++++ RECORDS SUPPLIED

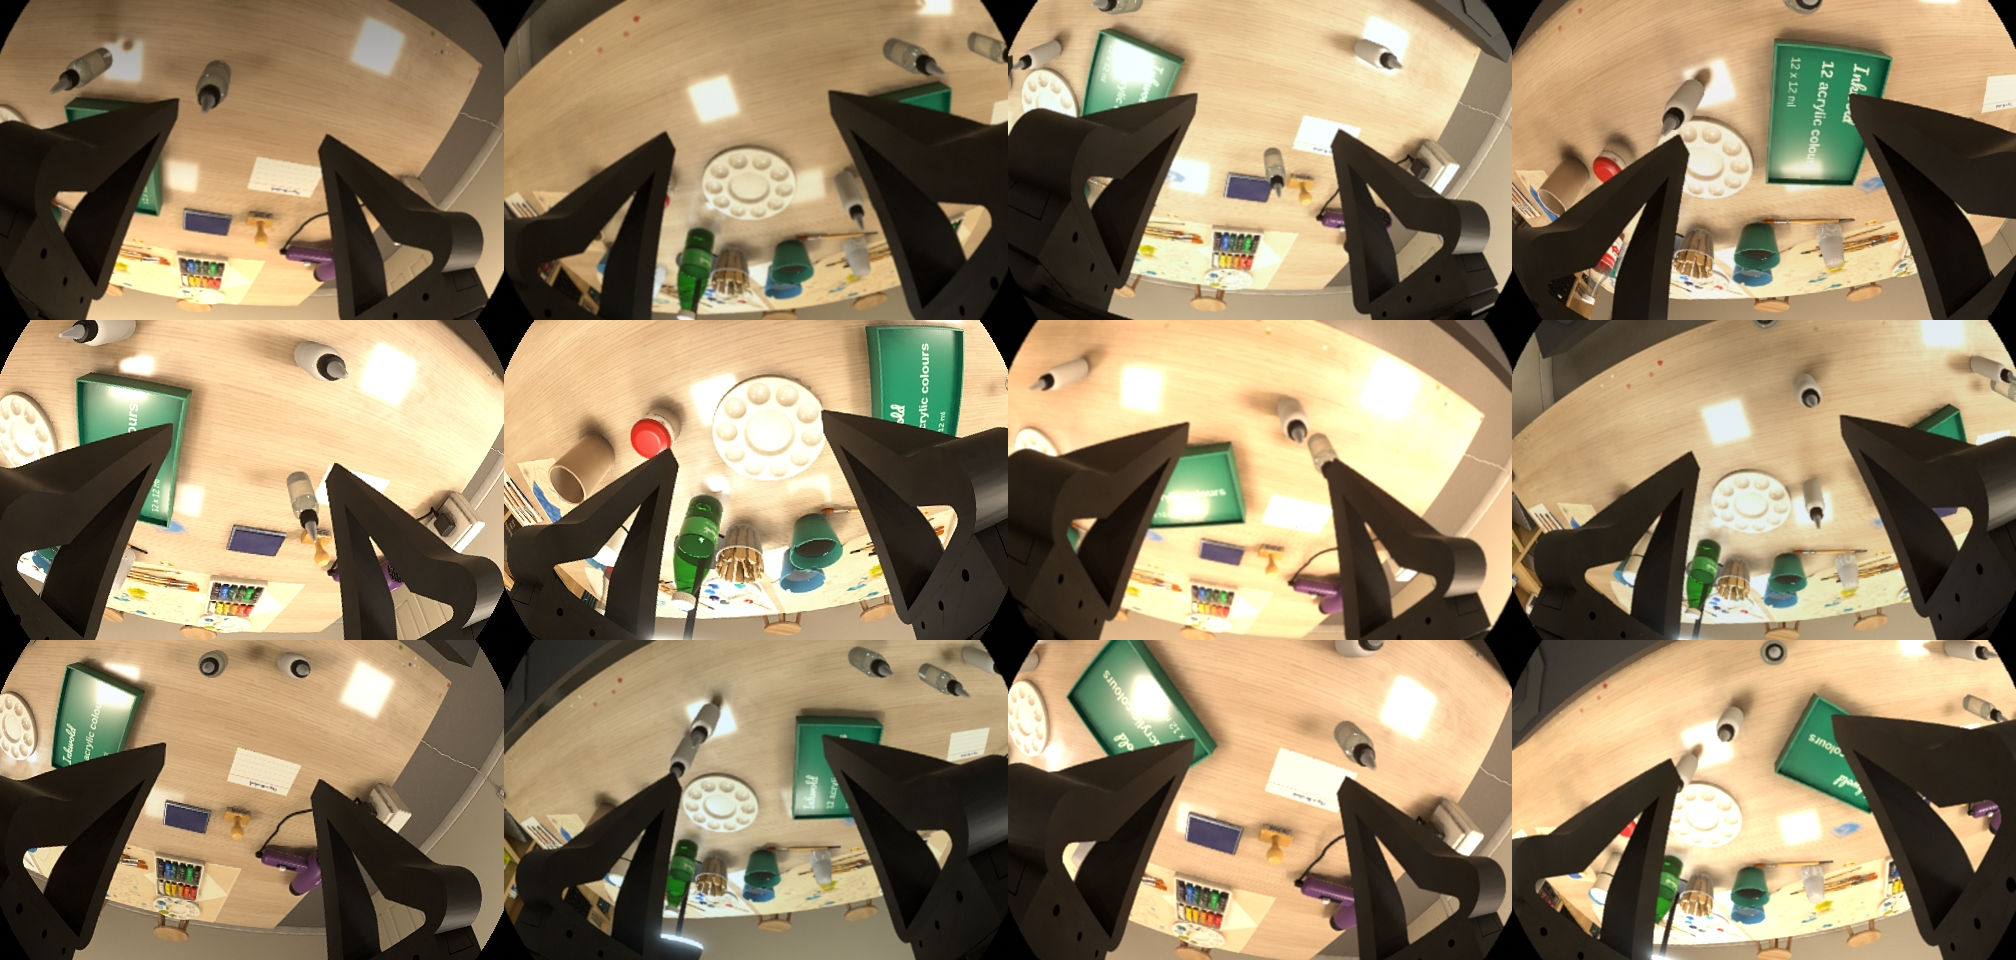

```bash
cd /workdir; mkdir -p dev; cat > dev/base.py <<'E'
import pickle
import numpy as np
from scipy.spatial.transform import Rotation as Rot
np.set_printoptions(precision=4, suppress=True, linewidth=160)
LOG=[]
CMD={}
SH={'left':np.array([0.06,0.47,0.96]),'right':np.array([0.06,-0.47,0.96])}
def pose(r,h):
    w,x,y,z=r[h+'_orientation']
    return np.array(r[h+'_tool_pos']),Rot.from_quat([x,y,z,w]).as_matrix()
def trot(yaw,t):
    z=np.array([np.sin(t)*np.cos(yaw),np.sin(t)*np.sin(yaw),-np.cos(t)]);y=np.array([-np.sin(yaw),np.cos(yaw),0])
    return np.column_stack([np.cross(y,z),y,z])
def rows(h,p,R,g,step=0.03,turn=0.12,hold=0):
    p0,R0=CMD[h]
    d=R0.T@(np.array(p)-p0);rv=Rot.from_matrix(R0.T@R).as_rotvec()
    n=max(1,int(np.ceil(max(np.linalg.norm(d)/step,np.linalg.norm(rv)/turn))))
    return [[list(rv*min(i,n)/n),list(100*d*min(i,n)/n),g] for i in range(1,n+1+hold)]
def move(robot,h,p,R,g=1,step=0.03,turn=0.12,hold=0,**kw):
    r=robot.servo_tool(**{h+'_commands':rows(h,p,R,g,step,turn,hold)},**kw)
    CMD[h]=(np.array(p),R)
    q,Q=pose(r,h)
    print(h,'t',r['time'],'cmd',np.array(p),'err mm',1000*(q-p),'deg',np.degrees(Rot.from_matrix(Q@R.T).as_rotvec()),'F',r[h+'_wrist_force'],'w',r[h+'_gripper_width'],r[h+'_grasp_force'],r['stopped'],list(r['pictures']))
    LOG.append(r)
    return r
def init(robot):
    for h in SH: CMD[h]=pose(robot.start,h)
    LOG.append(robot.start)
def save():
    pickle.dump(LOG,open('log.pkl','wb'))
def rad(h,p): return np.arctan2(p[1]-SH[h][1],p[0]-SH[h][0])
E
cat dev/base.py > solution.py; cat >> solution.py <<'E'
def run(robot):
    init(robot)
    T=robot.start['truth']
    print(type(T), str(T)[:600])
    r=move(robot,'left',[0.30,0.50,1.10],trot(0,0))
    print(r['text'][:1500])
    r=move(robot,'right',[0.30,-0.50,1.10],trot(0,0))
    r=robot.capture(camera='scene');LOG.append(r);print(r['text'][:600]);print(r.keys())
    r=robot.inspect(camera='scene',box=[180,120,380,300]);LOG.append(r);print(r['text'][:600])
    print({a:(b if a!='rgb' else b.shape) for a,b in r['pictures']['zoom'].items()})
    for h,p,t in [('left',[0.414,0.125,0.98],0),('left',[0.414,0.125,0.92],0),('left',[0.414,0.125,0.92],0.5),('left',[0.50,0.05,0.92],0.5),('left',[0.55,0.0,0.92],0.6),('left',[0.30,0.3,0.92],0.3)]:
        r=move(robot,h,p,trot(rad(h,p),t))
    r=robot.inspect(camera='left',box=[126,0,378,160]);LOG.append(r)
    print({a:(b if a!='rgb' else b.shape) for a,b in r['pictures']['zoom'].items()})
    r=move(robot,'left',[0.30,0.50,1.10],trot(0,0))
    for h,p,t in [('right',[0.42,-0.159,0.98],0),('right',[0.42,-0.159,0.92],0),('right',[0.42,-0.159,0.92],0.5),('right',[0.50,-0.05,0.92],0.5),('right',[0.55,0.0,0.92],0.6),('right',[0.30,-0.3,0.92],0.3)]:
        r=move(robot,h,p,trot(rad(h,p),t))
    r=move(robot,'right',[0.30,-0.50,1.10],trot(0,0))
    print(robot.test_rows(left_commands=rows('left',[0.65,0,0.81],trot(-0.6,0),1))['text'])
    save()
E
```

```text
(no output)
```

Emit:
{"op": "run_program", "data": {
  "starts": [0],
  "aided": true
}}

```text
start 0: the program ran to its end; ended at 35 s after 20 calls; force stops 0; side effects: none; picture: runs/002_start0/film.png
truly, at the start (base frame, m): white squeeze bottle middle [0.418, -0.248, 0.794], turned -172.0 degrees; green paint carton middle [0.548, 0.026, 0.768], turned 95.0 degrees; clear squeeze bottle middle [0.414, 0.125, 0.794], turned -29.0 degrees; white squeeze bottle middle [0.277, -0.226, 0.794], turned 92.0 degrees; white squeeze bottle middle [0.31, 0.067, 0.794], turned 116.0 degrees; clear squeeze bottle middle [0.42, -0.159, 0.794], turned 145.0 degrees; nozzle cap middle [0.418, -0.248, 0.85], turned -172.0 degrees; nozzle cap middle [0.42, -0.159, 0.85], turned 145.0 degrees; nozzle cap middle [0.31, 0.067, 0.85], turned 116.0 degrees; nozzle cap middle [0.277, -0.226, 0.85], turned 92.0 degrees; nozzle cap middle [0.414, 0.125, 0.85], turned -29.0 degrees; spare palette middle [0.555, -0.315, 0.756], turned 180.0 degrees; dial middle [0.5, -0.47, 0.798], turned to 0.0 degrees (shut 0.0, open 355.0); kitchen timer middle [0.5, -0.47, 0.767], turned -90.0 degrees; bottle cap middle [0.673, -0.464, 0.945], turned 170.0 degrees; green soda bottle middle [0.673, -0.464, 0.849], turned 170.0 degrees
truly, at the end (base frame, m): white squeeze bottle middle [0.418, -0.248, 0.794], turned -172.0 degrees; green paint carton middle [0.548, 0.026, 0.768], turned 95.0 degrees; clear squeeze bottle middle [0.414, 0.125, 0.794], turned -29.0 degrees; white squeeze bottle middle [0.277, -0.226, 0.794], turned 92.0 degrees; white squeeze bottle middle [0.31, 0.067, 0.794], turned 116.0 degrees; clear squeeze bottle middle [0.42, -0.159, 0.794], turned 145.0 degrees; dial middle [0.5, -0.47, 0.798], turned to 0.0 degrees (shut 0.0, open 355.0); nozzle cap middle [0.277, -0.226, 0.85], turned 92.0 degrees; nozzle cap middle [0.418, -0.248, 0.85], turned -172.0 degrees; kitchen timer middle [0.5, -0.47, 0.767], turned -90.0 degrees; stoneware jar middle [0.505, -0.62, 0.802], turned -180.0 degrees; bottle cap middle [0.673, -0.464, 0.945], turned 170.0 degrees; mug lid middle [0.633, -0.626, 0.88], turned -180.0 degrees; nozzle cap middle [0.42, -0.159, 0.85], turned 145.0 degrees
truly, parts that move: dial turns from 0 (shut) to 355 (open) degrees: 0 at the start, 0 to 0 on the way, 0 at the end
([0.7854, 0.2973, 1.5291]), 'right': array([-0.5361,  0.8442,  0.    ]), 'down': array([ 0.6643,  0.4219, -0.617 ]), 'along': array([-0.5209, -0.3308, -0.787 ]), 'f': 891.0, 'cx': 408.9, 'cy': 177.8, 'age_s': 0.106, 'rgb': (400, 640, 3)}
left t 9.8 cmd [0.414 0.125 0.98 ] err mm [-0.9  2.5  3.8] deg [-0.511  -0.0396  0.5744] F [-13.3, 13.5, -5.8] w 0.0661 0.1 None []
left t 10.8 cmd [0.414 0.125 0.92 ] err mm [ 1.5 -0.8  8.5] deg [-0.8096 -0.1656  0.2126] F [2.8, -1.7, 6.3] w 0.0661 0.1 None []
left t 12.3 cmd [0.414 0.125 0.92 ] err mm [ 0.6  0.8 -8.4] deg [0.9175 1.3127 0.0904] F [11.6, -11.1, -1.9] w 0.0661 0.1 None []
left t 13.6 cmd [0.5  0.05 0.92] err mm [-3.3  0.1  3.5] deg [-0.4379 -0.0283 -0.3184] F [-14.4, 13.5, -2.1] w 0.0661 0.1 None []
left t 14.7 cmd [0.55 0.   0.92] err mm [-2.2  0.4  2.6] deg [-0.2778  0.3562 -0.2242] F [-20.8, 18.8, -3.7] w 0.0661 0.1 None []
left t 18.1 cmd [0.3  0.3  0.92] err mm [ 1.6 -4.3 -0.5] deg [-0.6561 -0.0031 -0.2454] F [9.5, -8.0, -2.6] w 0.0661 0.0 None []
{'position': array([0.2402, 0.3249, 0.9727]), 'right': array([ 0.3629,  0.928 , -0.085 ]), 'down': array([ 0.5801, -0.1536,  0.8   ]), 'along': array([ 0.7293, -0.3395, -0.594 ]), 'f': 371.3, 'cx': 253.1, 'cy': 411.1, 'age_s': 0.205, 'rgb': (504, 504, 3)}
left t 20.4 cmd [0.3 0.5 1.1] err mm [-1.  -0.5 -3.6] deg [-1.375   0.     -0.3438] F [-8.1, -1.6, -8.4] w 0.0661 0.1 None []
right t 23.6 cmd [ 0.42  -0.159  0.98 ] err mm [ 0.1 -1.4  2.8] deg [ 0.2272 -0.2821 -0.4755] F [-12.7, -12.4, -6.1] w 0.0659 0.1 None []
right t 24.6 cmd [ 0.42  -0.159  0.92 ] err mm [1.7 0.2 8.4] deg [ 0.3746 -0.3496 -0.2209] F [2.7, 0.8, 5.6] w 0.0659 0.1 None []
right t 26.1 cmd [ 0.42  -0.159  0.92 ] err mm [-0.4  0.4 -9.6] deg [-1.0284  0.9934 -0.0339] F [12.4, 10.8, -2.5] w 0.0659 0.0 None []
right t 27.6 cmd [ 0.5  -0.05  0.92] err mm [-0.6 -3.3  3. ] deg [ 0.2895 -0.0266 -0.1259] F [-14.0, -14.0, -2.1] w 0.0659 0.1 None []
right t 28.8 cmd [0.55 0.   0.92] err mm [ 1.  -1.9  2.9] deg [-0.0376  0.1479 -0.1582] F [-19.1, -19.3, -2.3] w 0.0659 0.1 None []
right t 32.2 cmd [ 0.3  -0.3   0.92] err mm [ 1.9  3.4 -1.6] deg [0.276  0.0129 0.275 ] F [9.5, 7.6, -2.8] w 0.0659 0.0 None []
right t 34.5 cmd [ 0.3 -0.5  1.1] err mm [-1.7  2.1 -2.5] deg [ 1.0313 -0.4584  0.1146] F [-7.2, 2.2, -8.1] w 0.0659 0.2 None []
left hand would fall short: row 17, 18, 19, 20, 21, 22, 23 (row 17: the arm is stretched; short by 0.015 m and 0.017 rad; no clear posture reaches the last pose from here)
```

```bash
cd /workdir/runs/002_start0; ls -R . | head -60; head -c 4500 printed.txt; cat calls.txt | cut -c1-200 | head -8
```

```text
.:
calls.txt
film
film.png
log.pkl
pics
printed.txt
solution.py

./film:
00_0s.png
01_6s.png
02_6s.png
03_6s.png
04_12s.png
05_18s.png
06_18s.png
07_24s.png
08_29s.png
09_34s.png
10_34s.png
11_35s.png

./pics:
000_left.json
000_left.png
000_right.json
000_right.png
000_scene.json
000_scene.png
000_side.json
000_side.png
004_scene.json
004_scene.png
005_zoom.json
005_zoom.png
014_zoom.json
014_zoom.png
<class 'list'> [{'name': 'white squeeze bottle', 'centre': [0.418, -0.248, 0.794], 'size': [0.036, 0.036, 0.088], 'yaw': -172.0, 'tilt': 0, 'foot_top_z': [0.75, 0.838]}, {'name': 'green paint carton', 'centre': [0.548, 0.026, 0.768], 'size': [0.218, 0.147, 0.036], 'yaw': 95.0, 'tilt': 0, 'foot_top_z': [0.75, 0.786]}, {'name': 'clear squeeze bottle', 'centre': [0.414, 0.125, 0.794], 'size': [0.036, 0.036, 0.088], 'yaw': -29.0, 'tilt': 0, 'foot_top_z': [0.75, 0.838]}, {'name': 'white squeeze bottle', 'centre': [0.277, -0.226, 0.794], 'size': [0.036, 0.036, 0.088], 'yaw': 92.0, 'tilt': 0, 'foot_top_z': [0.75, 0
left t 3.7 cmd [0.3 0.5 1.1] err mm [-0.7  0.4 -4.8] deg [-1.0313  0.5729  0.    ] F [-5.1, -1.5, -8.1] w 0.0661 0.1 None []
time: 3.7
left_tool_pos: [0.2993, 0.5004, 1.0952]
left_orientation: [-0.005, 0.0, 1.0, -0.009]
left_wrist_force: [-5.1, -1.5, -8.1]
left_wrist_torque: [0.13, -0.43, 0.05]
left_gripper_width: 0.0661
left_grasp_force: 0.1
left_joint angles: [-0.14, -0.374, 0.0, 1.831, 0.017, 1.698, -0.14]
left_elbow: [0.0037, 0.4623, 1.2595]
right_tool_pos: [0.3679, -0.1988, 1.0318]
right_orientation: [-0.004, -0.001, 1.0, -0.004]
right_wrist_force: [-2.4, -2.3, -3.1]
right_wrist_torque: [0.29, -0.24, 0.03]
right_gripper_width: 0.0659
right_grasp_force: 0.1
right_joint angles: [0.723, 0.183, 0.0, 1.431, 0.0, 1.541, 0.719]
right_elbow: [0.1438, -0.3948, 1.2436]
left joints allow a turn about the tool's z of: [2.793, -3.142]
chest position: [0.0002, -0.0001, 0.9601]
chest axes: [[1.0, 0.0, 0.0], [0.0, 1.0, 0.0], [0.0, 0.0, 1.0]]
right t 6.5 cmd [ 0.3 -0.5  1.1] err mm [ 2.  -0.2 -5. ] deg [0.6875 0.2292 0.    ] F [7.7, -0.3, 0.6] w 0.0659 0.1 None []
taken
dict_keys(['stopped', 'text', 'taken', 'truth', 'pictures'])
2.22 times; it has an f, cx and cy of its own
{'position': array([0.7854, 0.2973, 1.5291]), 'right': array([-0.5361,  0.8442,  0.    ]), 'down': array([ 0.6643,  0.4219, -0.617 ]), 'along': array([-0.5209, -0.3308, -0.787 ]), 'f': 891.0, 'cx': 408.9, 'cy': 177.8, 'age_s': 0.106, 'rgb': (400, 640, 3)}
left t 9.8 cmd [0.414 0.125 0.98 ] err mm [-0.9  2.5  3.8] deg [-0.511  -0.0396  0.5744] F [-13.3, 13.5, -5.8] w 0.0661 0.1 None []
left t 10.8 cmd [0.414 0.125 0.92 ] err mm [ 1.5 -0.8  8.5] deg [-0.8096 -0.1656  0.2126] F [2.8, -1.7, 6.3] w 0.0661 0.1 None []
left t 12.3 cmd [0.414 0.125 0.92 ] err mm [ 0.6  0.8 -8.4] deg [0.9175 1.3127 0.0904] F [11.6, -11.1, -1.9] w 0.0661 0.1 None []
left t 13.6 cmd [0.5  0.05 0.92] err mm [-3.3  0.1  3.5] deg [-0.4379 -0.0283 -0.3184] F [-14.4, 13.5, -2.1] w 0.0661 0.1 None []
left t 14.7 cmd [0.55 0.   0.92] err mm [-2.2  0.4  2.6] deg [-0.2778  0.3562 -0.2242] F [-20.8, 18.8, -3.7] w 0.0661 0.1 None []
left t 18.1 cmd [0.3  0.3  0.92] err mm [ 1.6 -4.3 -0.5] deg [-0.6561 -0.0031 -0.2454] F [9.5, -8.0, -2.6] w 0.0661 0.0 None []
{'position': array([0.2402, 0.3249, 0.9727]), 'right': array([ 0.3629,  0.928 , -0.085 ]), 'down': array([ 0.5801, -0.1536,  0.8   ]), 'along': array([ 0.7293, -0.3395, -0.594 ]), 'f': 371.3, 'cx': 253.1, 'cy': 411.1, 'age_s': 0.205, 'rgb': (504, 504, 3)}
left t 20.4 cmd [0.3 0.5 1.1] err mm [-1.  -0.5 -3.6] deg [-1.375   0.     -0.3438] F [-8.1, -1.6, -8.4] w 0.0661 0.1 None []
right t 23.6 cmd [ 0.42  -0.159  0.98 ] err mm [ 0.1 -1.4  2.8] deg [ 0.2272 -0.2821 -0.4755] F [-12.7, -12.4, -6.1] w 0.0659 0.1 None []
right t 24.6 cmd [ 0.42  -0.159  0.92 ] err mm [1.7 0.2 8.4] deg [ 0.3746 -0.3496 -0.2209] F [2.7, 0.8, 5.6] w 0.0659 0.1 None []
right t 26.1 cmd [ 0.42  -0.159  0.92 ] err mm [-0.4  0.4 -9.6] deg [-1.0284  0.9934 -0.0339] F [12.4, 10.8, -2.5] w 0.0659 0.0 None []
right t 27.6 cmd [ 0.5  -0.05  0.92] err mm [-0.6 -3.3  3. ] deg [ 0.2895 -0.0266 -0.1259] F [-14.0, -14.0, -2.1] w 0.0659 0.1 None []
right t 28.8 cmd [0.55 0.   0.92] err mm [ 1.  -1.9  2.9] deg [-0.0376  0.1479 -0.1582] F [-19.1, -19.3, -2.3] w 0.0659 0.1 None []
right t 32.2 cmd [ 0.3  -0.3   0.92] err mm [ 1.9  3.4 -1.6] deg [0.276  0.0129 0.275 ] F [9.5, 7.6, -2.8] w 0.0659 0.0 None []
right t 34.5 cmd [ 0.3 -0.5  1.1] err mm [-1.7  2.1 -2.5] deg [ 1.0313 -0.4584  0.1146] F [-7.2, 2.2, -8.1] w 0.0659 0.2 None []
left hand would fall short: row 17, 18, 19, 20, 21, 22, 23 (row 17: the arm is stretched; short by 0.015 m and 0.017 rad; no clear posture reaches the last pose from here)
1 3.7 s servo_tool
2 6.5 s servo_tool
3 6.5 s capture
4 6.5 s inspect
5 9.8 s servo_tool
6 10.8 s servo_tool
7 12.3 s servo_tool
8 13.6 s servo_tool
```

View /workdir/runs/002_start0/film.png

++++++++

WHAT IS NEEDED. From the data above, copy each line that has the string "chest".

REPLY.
chest position: [0.0002, -0.0001, 0.9601]
chest axes: [[1.0, 0.0, 0.0], [0.0, 1.0, 0.0], [0.0, 0.0, 1.0]]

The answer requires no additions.